Childhood Obesity: Classification as an IDEA Disability
Keywords:disability, childhood obesity, physical education, adapted physical education, response to intervention, physical fitness, nutrition education, behavior change
The objective of this article is to provide rationale for recognizing and evaluating children who are obese with low physical fitness or deficiencies in gross motor skills, as having a disability and able to receive appropriate programming. Childhood obesity can be a disabling in itself, and it should be considered a disability under the Individuals with Disabilities Education Act (IDEA) of 2004 as an Other Health Impairment. This discussion of the literature will cover a variety of topics, including childhood obesity, federal mandates, particularly IDEA, and assessment and eligibility criteria for placement as a disability. Finally, a service delivery model, entitled Childhood Obesity Prevention and Intervention, is proposed to include childhood obesity as a component of the Other Health Impairment category.
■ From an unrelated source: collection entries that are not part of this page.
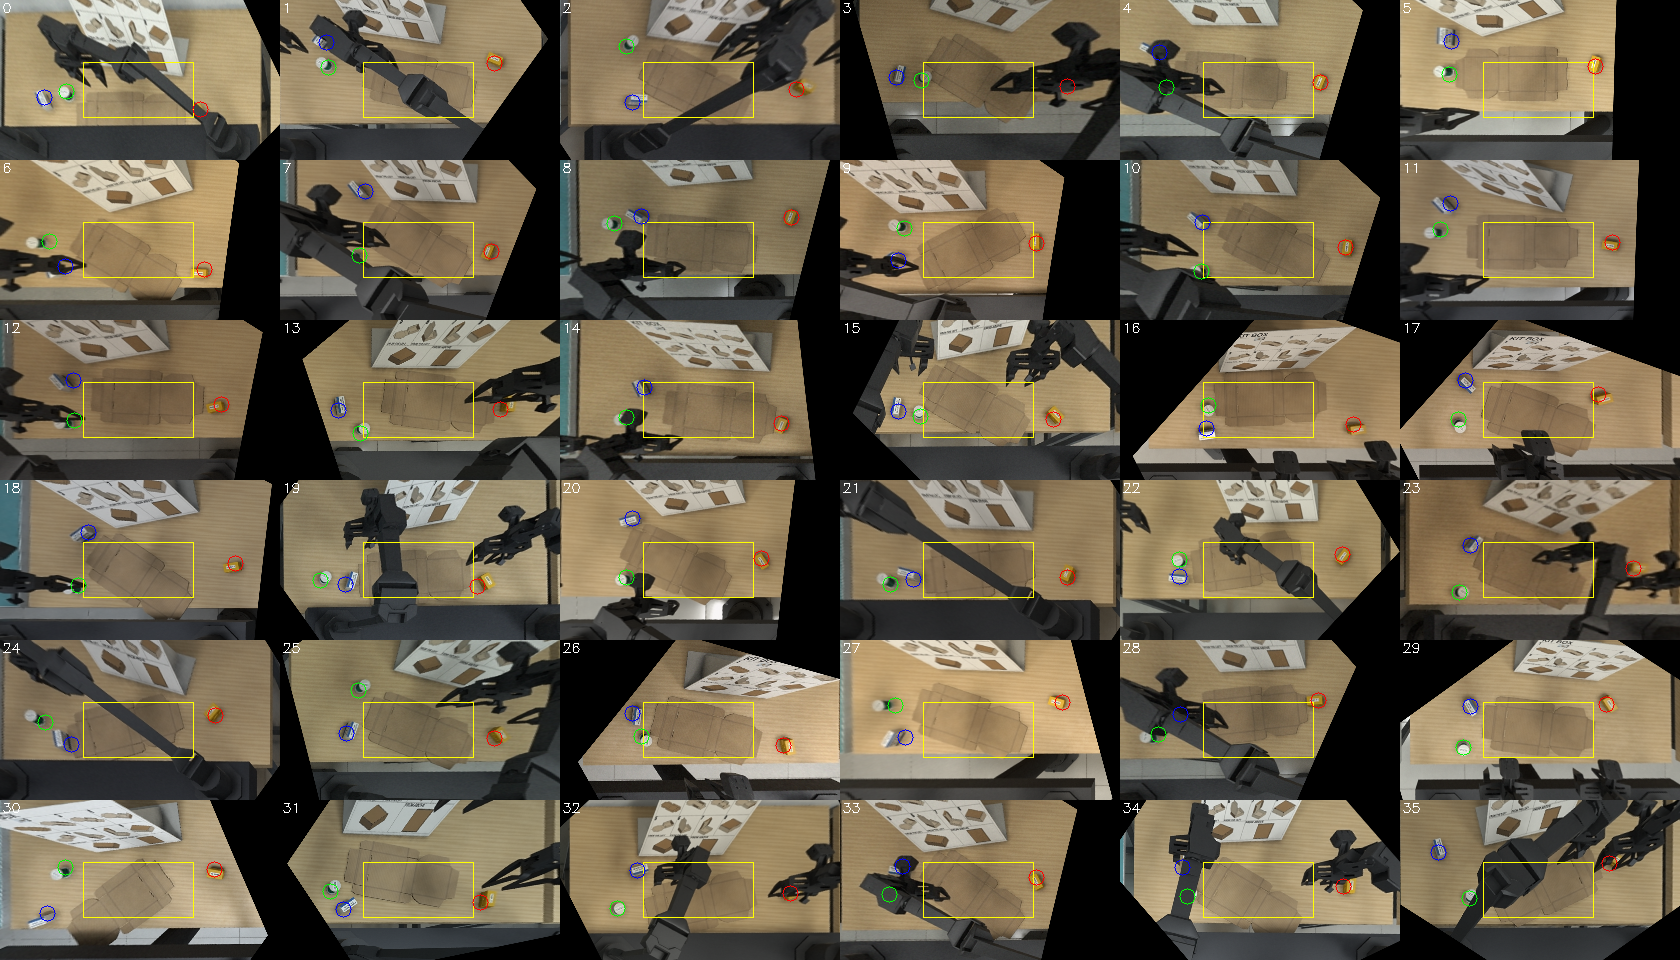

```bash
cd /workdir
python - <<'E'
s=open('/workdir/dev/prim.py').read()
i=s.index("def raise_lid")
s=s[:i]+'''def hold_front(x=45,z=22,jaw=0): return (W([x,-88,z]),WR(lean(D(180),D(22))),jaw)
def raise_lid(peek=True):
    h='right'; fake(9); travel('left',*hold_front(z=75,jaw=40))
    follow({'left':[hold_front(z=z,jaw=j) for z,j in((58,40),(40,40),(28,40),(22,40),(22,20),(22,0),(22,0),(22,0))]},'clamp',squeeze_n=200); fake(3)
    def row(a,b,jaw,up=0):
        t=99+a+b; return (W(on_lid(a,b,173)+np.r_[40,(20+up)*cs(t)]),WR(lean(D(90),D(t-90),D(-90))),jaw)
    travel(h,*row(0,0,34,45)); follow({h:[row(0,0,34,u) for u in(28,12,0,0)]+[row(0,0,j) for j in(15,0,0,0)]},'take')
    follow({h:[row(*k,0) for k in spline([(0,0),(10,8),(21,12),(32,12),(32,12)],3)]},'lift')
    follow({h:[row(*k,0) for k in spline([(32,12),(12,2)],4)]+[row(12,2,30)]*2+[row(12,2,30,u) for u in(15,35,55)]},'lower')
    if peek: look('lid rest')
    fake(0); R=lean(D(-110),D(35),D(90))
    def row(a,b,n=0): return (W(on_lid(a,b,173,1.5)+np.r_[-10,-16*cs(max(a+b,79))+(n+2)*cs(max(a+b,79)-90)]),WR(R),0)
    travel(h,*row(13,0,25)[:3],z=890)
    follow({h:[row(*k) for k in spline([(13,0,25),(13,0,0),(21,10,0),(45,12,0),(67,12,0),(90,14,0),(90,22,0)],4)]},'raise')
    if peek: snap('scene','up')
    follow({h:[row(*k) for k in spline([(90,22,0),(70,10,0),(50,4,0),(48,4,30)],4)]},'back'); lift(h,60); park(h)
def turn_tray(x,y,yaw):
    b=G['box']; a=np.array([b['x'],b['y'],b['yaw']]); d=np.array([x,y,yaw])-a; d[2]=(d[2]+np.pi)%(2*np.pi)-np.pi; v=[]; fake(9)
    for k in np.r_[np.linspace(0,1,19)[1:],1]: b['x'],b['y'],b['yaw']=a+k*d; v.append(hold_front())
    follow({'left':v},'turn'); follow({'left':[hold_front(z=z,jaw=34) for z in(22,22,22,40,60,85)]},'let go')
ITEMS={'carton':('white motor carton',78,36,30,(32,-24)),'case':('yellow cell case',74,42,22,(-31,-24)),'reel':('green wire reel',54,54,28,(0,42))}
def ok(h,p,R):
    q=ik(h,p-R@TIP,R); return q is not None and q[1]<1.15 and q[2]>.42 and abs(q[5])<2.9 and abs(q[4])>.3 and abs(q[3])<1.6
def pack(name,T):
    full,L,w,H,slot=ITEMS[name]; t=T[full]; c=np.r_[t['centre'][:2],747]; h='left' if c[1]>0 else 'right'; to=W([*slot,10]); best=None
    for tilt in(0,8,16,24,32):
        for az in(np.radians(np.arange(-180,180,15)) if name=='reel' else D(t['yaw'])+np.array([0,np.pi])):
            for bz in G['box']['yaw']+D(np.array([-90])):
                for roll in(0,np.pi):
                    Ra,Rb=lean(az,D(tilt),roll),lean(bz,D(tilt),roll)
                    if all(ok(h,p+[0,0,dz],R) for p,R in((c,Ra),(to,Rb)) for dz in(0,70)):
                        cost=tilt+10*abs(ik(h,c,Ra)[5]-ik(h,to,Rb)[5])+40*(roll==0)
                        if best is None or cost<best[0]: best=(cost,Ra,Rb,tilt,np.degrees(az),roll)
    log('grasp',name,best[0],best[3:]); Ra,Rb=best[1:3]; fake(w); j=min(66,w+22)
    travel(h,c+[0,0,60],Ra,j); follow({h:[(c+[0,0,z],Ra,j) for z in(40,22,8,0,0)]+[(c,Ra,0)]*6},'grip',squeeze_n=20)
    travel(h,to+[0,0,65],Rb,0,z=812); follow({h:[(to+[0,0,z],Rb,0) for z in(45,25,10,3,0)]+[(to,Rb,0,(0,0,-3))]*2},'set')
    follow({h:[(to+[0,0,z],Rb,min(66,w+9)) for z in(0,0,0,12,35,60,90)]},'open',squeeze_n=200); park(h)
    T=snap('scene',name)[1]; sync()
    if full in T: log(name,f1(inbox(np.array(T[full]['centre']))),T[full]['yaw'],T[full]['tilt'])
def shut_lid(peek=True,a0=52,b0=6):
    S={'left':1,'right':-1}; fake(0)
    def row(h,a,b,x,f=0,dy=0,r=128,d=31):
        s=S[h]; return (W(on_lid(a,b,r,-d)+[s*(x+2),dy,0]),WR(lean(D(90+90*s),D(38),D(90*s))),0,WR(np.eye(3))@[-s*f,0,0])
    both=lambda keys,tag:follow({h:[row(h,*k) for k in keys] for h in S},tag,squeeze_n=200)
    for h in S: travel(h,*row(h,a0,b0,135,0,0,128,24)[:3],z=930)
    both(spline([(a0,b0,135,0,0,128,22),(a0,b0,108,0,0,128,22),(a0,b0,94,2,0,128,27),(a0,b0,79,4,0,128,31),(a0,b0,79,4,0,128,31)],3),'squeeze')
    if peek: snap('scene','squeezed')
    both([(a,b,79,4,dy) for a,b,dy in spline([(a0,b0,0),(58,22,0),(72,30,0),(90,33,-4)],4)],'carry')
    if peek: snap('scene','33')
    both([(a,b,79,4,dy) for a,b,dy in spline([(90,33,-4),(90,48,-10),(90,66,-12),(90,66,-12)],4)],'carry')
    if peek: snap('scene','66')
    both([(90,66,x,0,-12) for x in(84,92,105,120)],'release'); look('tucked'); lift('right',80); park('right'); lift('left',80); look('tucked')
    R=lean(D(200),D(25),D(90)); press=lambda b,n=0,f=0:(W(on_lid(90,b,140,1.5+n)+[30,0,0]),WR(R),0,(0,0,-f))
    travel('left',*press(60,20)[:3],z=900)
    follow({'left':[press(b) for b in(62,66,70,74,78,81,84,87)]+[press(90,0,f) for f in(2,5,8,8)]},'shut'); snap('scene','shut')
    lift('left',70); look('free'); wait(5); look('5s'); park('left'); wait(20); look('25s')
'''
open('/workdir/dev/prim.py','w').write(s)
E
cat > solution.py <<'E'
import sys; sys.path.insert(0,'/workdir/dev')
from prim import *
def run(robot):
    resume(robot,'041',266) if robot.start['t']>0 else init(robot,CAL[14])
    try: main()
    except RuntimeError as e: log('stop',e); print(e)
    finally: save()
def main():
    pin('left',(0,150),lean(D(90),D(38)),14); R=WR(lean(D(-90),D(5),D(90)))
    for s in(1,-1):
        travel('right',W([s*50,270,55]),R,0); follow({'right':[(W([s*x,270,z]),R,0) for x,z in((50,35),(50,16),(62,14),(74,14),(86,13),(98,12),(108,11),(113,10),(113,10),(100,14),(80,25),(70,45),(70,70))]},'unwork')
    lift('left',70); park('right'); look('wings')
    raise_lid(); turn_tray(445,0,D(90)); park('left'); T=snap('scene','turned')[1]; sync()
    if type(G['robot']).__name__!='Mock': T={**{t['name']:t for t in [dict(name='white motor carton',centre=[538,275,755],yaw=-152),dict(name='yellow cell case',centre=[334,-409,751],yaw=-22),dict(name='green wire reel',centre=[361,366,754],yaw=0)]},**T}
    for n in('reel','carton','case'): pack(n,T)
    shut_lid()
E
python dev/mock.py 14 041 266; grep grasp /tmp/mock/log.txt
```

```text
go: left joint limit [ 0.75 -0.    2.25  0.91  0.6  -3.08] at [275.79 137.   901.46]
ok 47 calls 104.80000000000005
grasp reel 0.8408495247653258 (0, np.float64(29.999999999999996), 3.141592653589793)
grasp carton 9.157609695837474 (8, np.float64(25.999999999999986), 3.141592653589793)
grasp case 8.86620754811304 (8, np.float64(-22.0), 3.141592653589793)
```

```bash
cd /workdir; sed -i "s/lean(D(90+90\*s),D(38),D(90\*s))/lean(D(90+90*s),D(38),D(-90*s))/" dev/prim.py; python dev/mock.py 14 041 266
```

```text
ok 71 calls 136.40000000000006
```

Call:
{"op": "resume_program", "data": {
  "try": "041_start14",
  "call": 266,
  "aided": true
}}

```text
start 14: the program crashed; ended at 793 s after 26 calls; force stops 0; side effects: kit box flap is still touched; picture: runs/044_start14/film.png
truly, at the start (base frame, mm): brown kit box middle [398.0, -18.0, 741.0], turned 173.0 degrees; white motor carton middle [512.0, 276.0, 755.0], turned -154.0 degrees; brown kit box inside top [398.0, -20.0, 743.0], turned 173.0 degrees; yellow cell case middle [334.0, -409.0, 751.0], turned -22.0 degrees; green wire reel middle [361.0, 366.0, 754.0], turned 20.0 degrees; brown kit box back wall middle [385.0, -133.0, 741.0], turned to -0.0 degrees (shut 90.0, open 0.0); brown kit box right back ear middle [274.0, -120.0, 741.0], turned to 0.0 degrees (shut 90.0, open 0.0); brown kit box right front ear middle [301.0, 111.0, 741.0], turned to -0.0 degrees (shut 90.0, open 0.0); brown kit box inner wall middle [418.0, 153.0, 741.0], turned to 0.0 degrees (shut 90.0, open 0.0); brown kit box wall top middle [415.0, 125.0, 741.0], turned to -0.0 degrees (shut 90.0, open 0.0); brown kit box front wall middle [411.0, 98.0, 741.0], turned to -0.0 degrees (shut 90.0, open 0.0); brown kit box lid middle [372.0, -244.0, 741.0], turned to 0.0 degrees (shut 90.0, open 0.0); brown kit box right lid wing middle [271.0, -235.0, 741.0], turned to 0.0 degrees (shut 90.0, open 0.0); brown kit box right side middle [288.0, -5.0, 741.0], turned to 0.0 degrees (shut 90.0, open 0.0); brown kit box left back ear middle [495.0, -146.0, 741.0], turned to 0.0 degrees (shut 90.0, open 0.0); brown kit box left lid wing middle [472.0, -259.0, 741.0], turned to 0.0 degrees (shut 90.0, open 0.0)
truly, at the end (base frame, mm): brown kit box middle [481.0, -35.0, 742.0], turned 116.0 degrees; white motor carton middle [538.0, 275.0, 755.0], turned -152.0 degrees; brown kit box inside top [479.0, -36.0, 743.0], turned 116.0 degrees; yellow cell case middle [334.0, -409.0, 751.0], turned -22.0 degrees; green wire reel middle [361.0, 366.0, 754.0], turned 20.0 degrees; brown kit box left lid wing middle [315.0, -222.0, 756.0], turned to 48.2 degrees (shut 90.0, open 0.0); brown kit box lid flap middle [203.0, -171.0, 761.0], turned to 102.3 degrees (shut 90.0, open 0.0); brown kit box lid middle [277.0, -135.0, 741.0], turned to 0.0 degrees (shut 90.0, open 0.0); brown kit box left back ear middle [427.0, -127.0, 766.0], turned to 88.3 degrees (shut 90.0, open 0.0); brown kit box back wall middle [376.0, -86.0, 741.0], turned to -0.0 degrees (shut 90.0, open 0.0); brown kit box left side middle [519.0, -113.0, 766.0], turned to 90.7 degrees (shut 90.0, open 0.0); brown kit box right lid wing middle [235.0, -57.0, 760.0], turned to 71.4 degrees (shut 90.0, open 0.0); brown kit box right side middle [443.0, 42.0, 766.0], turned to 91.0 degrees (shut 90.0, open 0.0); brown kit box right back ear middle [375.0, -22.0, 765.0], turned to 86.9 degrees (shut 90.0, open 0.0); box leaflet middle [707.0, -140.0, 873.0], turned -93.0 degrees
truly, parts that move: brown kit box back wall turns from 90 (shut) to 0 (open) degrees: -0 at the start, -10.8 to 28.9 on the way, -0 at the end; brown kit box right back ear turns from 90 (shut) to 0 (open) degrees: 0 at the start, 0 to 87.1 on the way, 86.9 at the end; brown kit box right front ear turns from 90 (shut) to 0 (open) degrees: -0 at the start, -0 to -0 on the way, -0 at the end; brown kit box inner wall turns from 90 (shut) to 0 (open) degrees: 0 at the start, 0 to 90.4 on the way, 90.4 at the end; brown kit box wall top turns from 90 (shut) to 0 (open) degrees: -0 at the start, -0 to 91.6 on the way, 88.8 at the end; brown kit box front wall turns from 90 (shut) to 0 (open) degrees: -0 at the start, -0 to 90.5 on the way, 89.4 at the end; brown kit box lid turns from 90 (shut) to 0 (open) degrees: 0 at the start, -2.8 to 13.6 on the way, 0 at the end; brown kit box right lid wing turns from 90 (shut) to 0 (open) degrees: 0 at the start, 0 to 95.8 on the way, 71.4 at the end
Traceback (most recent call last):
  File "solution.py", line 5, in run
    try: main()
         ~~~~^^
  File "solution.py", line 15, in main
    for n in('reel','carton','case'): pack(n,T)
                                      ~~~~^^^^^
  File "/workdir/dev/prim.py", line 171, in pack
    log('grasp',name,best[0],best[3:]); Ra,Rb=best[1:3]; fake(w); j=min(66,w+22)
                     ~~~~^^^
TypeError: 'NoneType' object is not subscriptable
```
Childhood obesity is a major problem in the United States affecting 17% of children and adolescents between 2 and 19 years of age (Ogden, Carroll, Kit, & Flegal, 2014). The most effective programs involve the collaboration between the child, parents, school personnel, medical experts, and community agencies. Special education services provide the means for such collaboration. While physical activity is a critical component in most obesity prevention and intervention programs, the role of evidenced-based physical education curriculum is often ignored as part of the collaborative approach. Adapted physical education services through the application of the Response-to-Intervention (RTI) model could be an answer to this issue. It is recommended that children who are obese with significant low physical fitness or gross motor skill levels, impacting academic and functional performance, be eligible for accommodations in schools and/or alternative physical education services.